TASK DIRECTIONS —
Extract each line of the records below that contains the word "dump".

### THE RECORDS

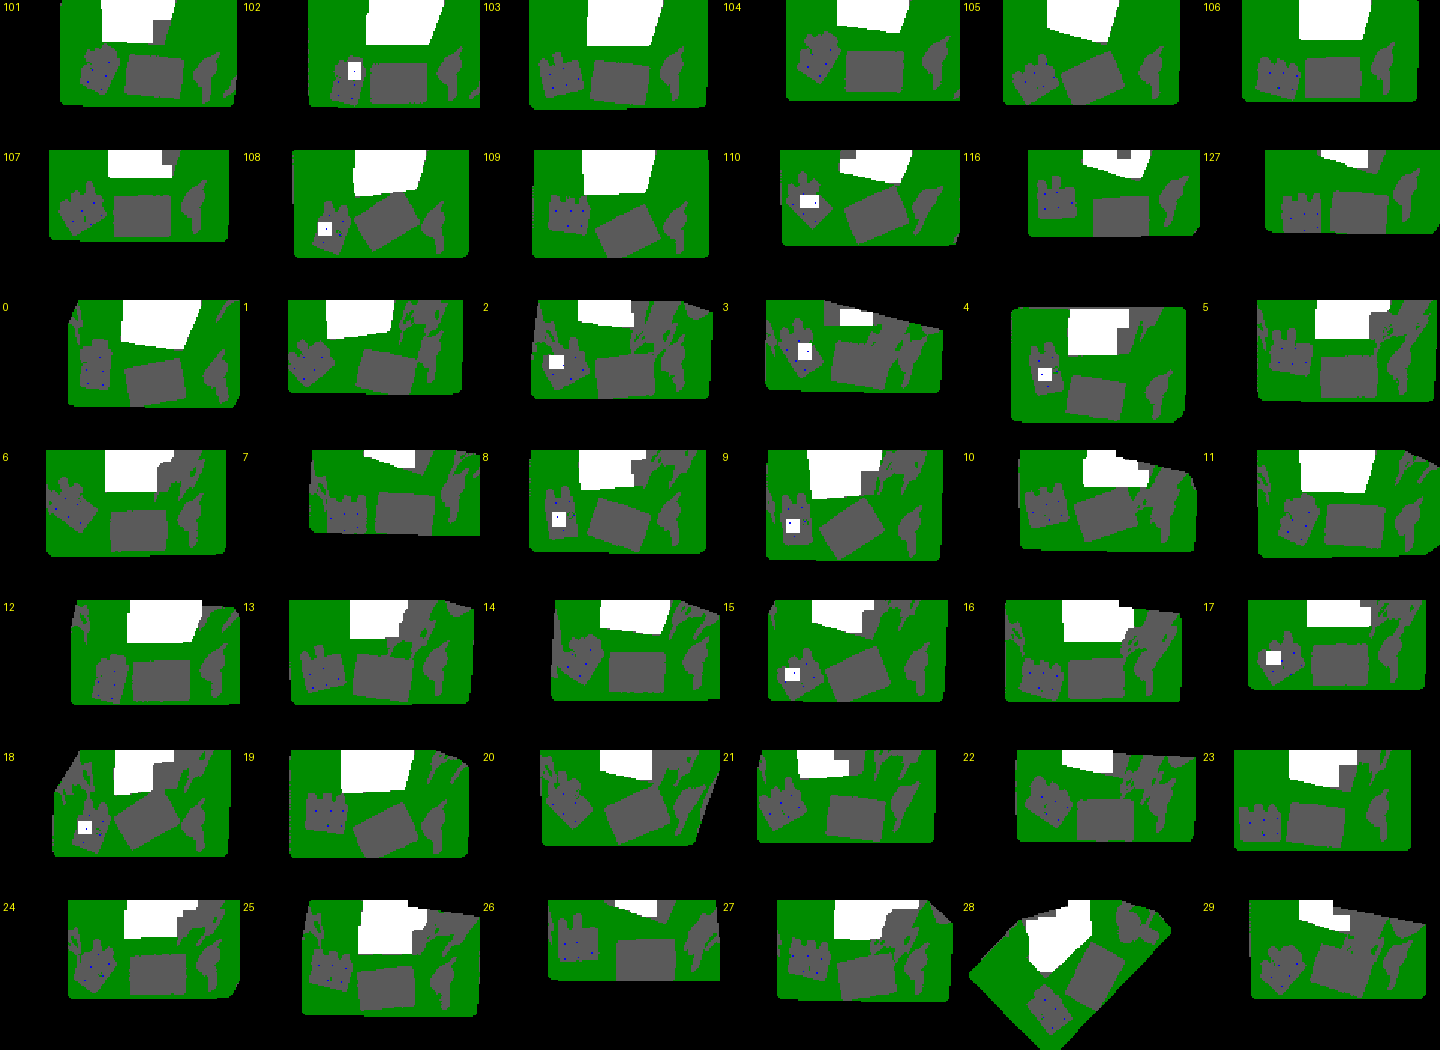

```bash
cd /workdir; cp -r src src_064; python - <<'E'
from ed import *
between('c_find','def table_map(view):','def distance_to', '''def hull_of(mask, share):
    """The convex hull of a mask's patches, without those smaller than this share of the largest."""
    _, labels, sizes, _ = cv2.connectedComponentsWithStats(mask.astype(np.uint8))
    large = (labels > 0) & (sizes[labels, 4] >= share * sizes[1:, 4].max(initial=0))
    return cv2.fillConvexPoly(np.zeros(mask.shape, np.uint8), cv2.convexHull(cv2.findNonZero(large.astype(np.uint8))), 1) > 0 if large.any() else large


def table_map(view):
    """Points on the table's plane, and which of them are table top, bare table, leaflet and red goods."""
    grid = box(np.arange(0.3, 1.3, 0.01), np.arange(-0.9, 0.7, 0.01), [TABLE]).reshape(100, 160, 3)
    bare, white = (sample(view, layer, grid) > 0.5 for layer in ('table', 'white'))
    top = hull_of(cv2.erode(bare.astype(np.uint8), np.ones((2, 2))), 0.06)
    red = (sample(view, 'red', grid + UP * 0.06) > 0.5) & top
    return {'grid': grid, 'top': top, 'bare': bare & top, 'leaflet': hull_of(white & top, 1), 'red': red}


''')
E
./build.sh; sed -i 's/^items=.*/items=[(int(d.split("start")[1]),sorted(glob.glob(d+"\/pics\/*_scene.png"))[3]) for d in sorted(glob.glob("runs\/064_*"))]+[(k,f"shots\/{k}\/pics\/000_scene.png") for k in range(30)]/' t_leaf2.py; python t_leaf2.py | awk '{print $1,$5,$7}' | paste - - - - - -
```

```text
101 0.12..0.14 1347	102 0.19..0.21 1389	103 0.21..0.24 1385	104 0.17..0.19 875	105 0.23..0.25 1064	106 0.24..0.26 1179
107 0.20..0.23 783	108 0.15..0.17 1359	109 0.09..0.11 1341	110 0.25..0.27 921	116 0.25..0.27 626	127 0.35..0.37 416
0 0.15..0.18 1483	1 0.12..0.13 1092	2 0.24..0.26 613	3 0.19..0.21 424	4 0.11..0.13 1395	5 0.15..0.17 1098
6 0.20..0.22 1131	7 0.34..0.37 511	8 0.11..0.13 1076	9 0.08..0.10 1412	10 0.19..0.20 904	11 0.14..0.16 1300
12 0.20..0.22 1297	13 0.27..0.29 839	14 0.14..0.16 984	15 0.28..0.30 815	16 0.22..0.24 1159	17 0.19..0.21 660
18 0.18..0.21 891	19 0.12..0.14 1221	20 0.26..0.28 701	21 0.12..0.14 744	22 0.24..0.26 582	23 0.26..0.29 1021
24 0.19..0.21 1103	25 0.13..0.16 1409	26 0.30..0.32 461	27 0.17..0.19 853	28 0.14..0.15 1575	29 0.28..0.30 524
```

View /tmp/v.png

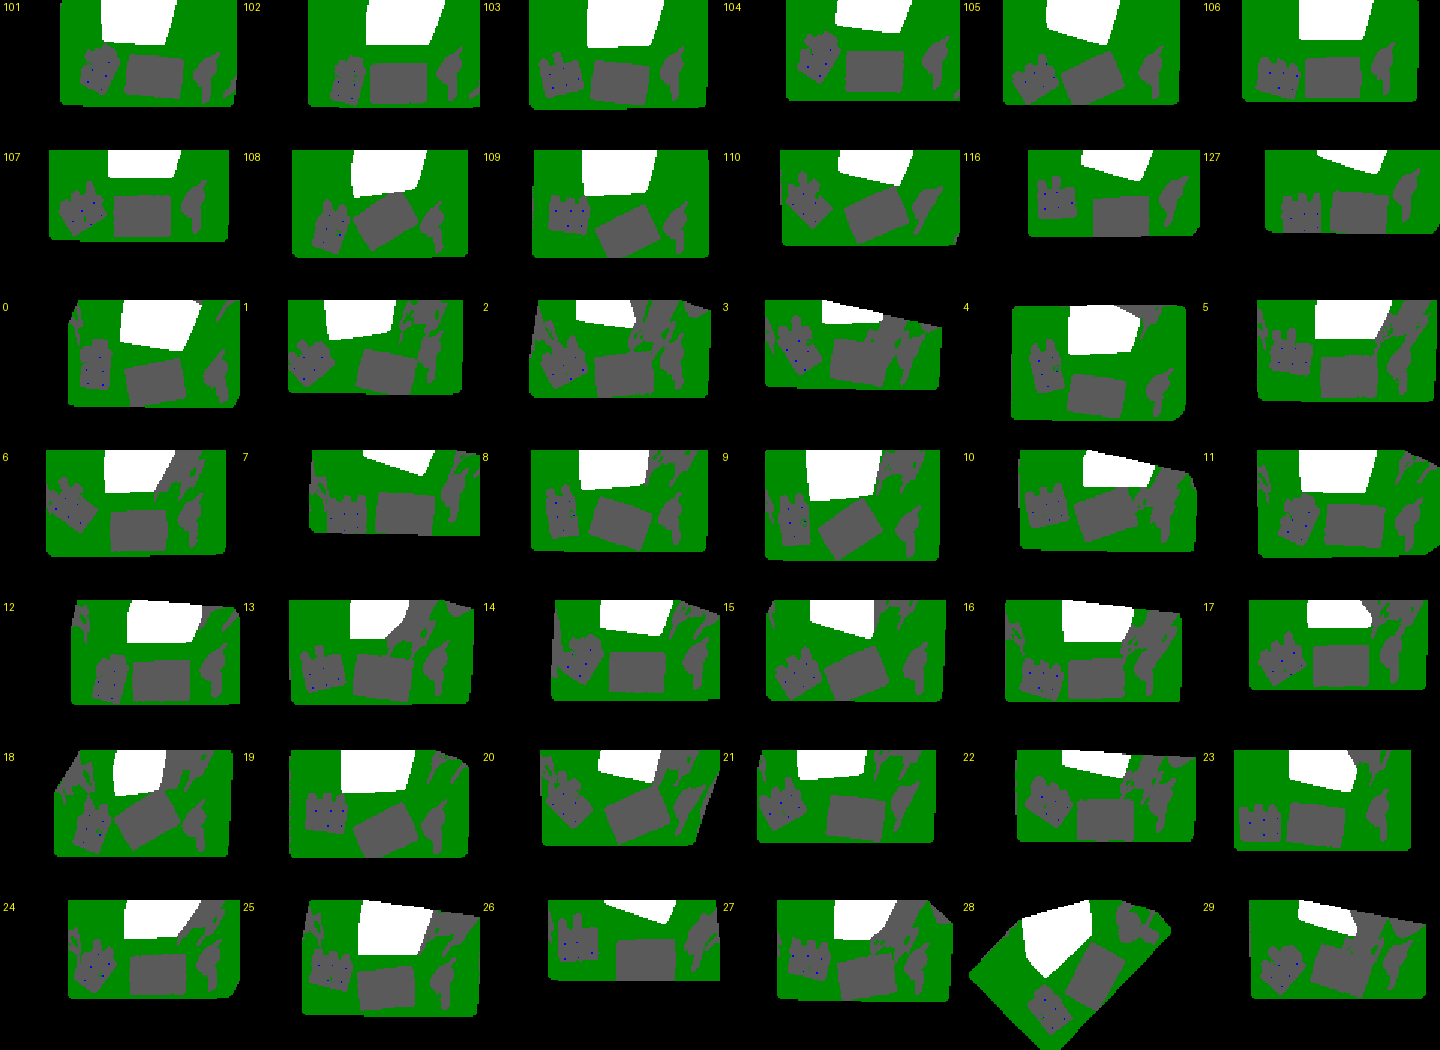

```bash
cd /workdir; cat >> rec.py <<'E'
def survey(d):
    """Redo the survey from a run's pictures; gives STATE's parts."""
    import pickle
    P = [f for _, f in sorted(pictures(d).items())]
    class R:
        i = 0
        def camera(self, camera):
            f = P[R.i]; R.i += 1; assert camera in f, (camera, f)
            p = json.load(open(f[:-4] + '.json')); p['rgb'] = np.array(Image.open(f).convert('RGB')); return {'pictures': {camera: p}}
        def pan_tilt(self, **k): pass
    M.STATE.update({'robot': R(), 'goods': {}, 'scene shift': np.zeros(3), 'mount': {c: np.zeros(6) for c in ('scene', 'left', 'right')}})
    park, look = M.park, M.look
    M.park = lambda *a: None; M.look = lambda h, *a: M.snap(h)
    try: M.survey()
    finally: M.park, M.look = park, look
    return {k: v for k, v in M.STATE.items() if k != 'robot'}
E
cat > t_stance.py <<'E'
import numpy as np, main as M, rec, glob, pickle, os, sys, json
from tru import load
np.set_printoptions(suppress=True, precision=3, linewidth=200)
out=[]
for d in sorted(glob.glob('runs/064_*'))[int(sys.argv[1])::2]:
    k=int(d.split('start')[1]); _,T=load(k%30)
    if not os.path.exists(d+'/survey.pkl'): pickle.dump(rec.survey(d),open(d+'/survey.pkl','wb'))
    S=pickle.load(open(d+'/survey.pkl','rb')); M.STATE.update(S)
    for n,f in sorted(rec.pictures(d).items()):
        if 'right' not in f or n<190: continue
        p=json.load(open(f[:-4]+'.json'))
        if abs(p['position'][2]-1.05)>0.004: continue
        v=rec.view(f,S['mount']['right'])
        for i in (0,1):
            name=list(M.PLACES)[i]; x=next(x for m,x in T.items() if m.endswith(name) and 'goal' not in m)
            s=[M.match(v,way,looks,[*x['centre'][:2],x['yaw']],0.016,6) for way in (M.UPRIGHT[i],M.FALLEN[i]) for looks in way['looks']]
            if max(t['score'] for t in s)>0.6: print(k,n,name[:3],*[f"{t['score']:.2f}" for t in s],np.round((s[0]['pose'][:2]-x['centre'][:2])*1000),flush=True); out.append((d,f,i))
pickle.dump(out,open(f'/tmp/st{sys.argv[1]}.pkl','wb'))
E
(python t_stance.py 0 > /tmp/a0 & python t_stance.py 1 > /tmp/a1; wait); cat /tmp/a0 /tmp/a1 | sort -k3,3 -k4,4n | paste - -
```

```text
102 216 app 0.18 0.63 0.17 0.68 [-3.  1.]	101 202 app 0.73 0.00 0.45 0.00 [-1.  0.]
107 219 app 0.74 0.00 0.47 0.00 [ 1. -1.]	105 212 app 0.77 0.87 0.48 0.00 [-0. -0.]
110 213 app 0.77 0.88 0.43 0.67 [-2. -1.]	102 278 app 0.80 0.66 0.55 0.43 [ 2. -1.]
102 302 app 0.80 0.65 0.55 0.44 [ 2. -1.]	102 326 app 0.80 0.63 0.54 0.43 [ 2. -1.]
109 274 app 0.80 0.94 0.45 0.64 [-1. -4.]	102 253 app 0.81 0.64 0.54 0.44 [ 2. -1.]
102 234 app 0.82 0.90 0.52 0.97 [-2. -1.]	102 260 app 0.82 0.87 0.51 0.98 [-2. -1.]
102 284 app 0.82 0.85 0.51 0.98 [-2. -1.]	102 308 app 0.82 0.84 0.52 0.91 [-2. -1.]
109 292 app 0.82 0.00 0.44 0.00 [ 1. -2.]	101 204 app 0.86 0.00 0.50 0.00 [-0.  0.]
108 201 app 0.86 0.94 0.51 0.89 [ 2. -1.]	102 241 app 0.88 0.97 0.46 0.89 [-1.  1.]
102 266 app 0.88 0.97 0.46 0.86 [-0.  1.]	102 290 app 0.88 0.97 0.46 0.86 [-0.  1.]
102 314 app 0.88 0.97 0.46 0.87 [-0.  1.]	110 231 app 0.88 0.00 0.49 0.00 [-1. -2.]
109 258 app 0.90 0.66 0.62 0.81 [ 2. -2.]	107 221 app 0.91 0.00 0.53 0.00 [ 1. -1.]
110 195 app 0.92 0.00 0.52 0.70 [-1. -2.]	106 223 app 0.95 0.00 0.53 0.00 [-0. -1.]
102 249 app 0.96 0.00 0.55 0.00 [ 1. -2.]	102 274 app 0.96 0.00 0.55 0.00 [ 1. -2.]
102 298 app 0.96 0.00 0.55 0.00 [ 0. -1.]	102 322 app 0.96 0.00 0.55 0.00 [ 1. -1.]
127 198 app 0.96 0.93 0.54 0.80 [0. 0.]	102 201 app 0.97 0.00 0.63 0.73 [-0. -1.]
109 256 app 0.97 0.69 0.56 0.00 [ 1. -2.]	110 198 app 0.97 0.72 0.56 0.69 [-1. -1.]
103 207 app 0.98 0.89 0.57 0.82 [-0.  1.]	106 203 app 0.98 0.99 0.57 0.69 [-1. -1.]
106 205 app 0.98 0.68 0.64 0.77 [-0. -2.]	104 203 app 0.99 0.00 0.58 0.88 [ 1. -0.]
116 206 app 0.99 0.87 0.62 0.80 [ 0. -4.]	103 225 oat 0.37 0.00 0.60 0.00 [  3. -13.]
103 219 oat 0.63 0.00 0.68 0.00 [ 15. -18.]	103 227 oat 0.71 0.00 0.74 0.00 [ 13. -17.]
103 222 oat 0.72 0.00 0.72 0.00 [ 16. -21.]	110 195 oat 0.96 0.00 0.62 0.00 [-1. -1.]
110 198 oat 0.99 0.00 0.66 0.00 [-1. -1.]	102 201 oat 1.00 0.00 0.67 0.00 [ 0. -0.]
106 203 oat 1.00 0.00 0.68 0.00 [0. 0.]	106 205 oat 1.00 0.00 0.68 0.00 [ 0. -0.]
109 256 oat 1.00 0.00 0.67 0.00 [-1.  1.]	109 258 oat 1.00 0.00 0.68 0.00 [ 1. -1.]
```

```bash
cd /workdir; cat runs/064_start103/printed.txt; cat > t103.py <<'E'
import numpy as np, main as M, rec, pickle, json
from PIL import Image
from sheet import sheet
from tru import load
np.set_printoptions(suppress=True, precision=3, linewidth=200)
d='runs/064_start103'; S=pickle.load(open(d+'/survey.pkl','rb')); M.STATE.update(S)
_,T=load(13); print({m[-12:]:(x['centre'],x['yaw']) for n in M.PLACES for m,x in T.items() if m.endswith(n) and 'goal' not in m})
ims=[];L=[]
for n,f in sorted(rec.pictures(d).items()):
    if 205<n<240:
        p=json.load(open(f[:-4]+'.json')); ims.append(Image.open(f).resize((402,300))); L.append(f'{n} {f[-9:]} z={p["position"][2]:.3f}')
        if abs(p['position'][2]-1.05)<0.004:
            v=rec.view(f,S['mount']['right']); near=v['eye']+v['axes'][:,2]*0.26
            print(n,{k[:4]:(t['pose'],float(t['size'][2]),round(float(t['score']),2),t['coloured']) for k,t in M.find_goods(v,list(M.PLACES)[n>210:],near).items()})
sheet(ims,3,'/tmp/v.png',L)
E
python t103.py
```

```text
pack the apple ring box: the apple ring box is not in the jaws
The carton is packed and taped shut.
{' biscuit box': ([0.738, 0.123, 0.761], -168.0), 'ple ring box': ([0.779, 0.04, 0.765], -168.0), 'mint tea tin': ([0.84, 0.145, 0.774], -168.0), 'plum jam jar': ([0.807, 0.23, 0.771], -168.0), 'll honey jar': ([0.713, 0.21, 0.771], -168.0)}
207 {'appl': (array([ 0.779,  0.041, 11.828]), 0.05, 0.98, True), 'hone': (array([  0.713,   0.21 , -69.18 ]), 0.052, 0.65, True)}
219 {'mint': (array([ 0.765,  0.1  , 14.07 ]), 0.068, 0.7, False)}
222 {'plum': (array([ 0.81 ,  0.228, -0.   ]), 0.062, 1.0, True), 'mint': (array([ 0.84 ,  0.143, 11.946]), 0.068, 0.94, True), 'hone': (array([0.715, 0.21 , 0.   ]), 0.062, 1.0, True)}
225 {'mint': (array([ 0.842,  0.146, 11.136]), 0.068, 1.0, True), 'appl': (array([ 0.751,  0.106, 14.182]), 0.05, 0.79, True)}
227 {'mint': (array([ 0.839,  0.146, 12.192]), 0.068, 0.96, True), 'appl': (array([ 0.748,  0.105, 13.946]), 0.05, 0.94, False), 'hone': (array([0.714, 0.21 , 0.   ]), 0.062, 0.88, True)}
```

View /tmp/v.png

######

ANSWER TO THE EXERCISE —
    if not os.path.exists(d+'/survey.pkl'): pickle.dump(rec.survey(d),open(d+'/survey.pkl','wb'))
pickle.dump(out,open(f'/tmp/st{sys.argv[1]}.pkl','wb'))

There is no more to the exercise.